Author: Tang, Fangqi
Title: A comparative study of various travel time representation approaches for a road network
Degree: M.Sc.
Year: 2012
Subject: Travel time (Traffic engineering) -- Measurement.
Cartography.
Hong Kong Polytechnic University -- Dissertations
Department: Department of Land Surveying and Geo-Informatics
Pages: viii, 104, xvii leaves : ill., maps ; 30 cm.
Language: English
Abstract: Improvements in transportation systems have enabled a reduction in the time taken to travel from one place to another. This has led to an evolution of the Euclidean distance measure unit (e.g. 800 km) to time (1 hour flight) and to the phenomena that a longer travel distance is not necessarily equivalent to a longer travel time. As a result, the representation of road network travel time, in form of maps has become a helpful and important feature of modern life.

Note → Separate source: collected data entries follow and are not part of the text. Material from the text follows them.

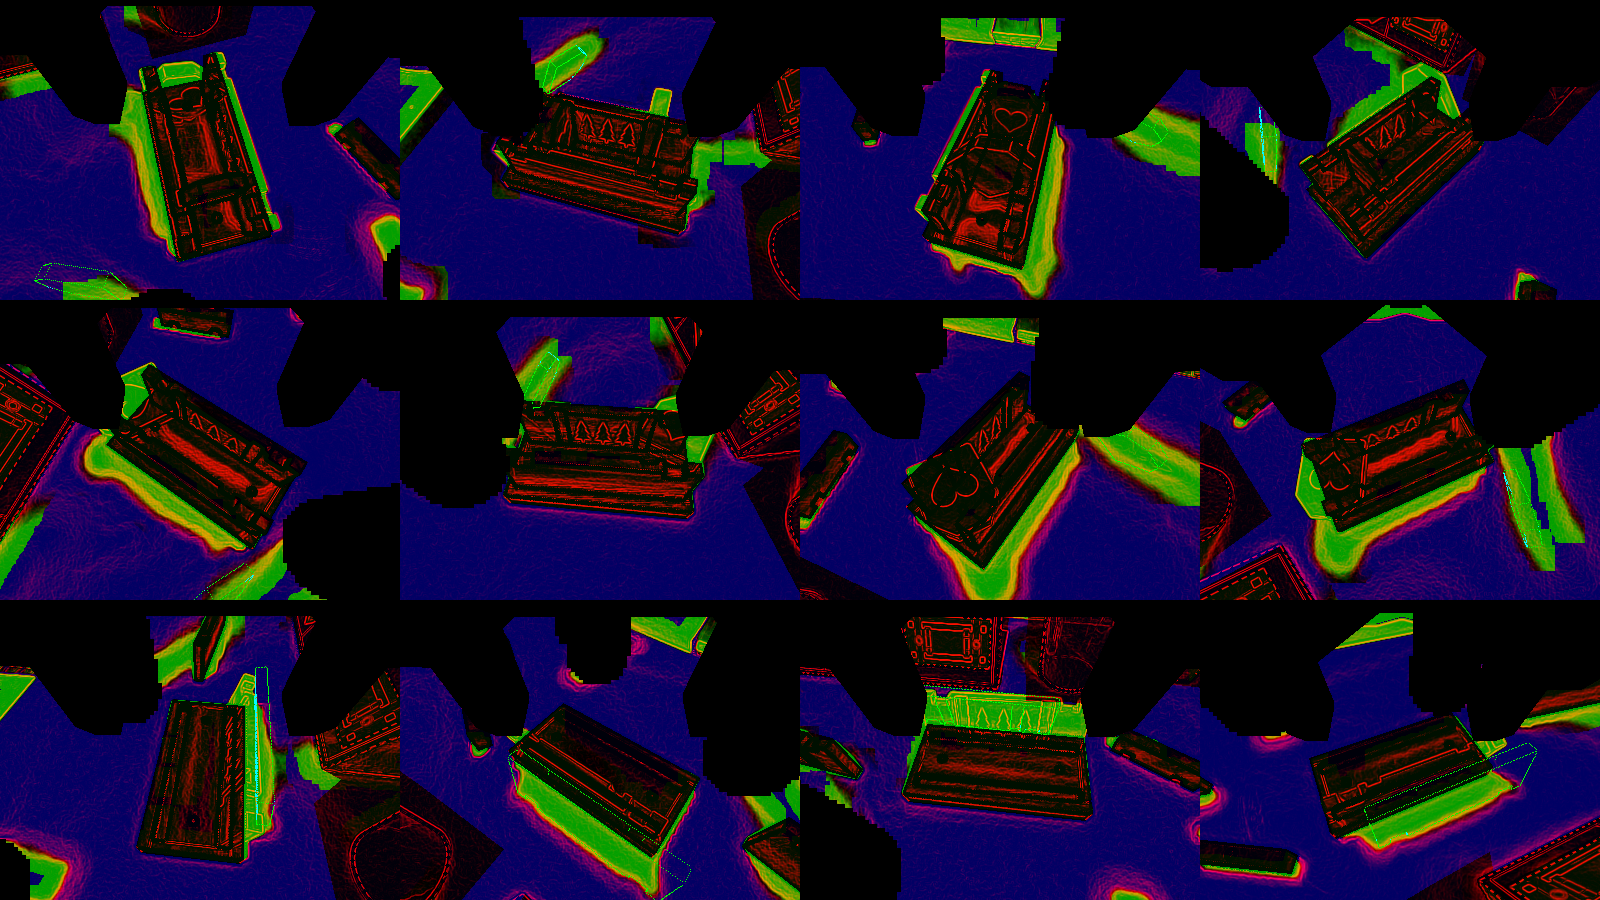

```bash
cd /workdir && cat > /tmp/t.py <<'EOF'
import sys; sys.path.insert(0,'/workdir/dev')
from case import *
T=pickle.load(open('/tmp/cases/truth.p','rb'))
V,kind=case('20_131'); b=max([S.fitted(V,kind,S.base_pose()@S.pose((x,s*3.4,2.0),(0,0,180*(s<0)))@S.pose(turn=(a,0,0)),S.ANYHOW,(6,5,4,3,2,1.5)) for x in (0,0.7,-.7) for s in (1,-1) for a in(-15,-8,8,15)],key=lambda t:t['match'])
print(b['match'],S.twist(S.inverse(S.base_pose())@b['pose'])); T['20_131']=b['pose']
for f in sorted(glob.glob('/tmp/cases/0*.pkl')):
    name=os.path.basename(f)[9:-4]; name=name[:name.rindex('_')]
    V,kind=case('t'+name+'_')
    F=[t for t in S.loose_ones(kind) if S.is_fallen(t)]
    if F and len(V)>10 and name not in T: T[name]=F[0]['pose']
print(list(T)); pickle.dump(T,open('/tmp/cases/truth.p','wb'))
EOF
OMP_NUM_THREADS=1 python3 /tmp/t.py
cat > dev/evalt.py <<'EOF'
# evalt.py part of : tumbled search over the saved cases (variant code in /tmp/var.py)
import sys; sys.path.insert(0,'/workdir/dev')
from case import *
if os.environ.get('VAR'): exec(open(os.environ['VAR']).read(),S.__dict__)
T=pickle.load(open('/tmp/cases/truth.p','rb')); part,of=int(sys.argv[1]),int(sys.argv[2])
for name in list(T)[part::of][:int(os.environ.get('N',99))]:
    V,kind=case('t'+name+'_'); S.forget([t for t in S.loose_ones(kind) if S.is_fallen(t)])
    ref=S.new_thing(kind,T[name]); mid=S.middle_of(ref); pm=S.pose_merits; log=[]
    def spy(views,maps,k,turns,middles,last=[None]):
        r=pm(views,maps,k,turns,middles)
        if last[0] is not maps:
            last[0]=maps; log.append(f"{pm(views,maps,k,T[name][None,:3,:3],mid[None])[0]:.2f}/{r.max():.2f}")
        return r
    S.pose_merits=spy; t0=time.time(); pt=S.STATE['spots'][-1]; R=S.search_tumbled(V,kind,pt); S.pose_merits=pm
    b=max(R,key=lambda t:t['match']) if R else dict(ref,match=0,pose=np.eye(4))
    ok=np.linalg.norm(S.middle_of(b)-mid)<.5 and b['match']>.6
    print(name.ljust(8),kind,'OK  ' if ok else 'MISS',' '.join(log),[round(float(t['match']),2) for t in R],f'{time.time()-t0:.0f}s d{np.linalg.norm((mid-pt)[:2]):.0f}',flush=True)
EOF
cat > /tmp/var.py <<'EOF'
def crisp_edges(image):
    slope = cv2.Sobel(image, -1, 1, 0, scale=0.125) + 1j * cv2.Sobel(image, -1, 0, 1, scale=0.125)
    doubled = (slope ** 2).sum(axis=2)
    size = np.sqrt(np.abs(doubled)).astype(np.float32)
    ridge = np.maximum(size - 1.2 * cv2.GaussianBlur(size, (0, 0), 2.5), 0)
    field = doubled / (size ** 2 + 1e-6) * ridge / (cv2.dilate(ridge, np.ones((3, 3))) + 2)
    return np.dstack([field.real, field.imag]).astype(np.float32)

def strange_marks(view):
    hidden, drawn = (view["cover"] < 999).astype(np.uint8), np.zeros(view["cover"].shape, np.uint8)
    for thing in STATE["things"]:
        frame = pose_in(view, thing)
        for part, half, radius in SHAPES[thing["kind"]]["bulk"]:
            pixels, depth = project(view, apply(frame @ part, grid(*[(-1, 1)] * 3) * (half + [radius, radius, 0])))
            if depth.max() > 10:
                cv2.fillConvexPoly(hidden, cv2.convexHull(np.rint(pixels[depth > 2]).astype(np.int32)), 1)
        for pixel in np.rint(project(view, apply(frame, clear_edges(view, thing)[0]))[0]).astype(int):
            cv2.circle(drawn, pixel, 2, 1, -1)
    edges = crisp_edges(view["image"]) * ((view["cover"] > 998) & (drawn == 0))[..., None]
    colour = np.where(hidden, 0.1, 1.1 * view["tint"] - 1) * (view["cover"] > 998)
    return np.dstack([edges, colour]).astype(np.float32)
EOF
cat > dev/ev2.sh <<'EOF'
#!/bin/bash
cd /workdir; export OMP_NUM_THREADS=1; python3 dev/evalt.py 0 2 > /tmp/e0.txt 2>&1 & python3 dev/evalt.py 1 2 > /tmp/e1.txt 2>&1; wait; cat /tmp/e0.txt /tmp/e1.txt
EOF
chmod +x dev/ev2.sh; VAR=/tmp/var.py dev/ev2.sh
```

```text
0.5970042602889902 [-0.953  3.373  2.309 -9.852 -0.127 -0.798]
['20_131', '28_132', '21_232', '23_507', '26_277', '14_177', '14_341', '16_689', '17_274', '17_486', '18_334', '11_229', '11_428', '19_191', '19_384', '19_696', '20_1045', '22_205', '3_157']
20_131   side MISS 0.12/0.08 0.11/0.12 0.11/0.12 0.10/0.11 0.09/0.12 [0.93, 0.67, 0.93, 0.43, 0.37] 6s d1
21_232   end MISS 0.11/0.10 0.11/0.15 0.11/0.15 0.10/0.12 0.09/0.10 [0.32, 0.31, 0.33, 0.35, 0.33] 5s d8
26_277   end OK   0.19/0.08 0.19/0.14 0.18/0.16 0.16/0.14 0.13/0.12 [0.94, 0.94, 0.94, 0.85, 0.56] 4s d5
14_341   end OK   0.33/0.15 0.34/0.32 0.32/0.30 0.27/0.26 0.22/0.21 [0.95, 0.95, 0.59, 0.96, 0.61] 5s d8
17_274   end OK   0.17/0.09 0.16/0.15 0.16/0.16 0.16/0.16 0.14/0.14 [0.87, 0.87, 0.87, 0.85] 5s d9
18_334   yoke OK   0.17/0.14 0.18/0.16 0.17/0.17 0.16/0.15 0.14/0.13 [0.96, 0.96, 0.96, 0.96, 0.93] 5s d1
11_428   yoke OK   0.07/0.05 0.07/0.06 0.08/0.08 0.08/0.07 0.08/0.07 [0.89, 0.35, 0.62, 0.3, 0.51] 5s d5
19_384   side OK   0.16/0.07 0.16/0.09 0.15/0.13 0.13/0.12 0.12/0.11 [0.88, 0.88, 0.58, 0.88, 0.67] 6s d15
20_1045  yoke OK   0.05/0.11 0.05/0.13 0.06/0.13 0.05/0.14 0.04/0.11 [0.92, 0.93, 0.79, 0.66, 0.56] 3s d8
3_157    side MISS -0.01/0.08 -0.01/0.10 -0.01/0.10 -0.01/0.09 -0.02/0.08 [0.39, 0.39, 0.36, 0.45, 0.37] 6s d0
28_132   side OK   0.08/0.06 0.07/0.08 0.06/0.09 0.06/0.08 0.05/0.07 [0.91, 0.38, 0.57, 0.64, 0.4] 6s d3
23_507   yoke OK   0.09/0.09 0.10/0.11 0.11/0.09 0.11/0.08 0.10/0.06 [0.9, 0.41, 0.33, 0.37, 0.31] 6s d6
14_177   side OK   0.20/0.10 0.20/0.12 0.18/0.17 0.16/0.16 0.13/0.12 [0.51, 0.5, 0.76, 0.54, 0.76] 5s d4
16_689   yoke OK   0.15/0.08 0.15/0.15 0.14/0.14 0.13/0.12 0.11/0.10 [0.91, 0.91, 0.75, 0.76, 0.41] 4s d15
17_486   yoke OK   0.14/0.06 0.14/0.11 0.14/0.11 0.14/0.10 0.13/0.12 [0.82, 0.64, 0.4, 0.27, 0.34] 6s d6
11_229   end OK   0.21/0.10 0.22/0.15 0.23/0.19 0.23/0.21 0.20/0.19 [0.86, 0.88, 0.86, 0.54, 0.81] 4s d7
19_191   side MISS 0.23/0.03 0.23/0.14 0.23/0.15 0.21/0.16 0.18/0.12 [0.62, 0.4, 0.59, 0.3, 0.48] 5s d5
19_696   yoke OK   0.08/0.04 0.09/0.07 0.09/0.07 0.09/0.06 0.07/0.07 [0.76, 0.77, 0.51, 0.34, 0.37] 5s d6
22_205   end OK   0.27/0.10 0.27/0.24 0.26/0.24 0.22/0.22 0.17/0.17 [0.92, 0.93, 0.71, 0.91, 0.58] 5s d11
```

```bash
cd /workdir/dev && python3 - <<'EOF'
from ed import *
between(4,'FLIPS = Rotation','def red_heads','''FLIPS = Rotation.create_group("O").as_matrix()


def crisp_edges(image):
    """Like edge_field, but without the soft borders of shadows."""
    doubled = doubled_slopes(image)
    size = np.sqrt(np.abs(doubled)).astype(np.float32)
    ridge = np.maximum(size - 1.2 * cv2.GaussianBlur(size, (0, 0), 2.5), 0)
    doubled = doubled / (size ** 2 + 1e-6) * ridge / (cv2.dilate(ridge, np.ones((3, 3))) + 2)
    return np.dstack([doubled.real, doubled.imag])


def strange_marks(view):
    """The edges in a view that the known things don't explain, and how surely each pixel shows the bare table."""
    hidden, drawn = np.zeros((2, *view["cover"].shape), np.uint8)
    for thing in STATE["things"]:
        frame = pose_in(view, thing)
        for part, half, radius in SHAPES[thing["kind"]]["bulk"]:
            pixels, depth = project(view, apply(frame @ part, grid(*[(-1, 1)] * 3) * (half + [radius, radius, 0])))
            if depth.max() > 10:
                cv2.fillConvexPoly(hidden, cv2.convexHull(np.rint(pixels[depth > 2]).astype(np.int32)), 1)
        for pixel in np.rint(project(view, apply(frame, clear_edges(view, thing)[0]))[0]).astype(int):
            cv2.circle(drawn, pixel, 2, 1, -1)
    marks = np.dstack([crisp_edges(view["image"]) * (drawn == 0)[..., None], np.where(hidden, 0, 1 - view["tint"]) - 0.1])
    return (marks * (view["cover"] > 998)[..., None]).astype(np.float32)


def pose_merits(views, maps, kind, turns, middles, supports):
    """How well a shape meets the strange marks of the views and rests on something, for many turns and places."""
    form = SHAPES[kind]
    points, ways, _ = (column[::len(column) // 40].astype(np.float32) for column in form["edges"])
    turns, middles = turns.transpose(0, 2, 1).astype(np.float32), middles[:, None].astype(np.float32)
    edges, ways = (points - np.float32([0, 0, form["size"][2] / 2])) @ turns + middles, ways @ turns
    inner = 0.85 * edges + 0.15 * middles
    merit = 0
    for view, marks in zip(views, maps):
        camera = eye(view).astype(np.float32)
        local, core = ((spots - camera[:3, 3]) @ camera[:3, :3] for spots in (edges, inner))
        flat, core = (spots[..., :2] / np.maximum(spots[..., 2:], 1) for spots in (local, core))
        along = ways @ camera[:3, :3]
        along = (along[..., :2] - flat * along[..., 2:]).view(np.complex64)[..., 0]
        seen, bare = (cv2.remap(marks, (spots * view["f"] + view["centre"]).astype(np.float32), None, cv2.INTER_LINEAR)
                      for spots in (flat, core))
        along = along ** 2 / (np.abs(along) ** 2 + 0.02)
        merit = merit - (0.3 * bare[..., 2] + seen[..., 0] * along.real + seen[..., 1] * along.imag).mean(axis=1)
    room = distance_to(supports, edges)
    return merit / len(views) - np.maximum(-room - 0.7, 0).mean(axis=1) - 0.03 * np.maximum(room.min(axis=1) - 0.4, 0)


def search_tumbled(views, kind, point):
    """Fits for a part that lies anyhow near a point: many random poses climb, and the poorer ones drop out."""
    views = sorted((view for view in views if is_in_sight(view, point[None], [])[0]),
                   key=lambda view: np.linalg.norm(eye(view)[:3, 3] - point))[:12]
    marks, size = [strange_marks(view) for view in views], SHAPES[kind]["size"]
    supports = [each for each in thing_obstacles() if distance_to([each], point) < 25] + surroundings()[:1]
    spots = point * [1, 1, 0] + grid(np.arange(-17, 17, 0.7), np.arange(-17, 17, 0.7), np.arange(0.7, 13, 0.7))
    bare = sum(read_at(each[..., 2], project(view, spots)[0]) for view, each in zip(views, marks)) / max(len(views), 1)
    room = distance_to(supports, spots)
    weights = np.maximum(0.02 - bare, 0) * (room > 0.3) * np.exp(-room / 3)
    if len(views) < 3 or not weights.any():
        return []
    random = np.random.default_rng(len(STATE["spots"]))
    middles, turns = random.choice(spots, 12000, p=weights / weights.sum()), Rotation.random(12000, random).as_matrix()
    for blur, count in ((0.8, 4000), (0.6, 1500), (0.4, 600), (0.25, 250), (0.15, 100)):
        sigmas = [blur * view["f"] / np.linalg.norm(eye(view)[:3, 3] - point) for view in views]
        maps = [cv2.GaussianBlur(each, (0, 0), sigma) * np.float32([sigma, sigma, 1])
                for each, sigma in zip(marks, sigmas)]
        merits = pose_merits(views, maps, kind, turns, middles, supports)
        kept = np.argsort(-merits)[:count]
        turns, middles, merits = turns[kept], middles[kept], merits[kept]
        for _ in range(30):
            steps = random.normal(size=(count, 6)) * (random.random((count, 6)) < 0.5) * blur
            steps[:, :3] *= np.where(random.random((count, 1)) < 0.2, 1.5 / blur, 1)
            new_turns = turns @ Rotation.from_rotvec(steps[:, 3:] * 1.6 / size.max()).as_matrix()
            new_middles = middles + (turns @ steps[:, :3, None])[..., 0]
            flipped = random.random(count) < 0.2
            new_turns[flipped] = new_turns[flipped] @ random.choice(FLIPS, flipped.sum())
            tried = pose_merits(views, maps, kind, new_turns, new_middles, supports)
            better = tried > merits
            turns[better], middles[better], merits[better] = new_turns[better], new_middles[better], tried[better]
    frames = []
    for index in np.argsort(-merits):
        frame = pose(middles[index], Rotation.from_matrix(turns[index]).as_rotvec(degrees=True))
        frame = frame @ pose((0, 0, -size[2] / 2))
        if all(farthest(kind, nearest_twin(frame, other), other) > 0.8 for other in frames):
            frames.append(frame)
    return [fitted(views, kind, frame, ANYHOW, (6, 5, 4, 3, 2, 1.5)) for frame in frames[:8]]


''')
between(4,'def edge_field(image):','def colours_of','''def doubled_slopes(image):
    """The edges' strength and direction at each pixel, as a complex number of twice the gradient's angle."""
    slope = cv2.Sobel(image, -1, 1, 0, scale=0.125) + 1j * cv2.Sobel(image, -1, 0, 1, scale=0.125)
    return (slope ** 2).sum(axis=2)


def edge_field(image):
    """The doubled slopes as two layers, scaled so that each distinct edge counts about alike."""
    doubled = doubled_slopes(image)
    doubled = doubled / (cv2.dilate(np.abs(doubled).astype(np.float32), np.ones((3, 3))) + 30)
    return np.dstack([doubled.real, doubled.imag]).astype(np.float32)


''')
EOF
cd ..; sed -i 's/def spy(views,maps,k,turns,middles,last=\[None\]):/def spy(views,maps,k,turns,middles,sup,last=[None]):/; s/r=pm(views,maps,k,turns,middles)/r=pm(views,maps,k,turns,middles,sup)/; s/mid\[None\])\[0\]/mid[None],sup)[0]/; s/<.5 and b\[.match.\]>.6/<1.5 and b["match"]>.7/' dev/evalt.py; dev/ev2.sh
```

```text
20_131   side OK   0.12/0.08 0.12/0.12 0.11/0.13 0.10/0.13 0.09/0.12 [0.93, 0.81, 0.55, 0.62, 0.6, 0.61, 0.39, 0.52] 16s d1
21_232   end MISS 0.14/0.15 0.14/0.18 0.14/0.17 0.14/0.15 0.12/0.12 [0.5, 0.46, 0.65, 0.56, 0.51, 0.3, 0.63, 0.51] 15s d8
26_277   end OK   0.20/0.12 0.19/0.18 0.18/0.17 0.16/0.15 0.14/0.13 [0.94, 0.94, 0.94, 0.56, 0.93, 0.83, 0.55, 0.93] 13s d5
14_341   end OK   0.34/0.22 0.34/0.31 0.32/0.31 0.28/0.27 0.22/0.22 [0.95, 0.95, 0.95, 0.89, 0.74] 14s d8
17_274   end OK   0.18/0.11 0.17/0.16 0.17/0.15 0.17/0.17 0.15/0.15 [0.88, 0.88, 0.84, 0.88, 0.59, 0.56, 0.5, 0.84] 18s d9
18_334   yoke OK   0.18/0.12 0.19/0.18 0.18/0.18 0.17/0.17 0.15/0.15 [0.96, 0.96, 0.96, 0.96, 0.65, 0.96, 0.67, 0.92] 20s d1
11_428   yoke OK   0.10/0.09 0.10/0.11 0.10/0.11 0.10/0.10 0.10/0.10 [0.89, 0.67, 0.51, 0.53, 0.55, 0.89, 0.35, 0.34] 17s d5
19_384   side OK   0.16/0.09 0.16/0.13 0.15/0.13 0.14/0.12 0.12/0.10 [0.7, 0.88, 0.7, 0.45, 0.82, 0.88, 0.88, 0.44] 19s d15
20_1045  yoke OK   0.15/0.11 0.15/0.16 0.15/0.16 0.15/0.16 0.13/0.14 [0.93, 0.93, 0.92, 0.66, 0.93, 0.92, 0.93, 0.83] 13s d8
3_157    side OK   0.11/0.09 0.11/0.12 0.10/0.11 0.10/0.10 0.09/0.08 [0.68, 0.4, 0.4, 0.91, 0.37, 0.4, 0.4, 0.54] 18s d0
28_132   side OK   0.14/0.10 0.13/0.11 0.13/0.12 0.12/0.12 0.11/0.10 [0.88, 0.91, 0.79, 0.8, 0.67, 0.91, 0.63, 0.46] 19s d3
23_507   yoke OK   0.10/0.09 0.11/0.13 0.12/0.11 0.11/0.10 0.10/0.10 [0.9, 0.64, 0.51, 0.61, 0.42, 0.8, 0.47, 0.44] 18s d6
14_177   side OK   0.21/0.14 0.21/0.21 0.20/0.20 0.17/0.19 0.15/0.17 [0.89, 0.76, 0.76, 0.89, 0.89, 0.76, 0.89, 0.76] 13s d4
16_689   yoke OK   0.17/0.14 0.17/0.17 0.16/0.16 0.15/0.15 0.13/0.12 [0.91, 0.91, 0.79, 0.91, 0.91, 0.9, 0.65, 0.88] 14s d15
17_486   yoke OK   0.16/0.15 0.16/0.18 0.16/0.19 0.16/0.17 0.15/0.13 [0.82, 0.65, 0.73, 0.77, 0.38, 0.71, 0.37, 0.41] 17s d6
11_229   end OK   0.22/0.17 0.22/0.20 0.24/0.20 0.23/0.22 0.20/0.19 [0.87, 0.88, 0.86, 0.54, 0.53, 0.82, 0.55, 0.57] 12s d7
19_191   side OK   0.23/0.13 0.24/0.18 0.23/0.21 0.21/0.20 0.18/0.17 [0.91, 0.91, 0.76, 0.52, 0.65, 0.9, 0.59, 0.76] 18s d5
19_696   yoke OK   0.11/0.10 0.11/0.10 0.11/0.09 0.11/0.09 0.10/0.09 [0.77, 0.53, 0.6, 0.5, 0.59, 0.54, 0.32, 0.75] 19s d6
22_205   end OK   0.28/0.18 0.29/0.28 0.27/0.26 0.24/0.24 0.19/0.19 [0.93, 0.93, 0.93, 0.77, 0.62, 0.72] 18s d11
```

This study presents a comparative analysis of three approaches to representing network travel time. They are as follows: flow maps, distance cartograms and isochrone maps. Questionnaire surveys were carried out to investigate the effectiveness and viewers' preference of these approaches. Two sets of real-life data, i.e. railway and highway travel time data from China were used for travel time map generation. The results show that, as regards the flow map approach, the use of graduated colors presents the information most clearly, followed by bar forms. Maps with range-graded symbols and proportional symbols were the least acceptable in this regard. Distance cartograms were found to be effective in the representation of travel time in terms of high accuracy and visual quality. Large distortions were reduced by eliminating links with periods of large travel time and by assigning appropriate weightings to the different links. The results however, also indicate that flow maps are more effective than distance cartograms in their ability to display network travel time, especially those in graduated colors. Flow maps are also more effective in displaying the travel time for one-to-many relationship, followed by isochrone maps. Distance cartograms are the least effective in this respect.